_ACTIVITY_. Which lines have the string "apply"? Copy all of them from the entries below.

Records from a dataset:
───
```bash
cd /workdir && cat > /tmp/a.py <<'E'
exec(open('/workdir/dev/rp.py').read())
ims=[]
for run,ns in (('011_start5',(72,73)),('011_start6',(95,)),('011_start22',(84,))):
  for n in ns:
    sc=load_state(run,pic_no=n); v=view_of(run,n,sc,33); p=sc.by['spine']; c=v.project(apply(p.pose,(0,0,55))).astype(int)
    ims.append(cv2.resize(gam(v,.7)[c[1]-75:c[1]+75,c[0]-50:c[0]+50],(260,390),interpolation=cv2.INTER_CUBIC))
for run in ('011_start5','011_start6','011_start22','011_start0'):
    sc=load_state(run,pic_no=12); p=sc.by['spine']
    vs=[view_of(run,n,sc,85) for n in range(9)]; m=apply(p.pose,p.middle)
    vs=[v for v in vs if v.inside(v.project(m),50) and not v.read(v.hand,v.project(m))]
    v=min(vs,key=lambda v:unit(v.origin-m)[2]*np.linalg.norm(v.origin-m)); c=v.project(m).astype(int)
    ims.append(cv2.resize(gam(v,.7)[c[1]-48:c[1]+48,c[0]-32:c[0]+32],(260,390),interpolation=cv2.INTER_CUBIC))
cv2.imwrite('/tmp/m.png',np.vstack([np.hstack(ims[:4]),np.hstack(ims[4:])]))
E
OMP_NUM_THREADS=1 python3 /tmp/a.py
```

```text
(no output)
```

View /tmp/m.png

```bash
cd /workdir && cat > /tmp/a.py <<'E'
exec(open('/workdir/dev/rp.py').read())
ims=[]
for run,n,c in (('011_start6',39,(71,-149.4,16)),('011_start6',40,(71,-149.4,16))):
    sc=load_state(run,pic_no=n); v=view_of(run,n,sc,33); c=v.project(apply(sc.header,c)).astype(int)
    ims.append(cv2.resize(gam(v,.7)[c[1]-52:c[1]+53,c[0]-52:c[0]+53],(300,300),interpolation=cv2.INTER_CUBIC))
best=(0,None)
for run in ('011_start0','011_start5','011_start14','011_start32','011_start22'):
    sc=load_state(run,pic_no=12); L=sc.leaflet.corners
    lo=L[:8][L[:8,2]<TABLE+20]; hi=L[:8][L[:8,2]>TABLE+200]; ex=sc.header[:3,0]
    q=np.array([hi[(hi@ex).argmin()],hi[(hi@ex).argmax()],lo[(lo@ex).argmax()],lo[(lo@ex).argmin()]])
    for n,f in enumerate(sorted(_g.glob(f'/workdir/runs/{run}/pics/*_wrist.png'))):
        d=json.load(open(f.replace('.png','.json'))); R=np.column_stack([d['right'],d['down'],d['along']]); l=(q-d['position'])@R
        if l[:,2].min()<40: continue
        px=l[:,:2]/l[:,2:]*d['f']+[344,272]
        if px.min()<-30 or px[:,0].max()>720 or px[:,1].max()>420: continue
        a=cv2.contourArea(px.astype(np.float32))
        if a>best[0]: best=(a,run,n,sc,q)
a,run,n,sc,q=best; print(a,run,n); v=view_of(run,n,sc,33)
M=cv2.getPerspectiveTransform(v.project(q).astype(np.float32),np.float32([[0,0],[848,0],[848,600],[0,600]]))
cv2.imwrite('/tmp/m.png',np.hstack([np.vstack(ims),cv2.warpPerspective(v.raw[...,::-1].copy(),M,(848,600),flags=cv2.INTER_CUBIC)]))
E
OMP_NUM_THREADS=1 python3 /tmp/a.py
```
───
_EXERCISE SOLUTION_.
    sc=load_state(run,pic_no=n); v=view_of(run,n,sc,33); p=sc.by['spine']; c=v.project(apply(p.pose,(0,0,55))).astype(int)
    vs=[view_of(run,n,sc,85) for n in range(9)]; m=apply(p.pose,p.middle)
    sc=load_state(run,pic_no=n); v=view_of(run,n,sc,33); c=v.project(apply(sc.header,c)).astype(int)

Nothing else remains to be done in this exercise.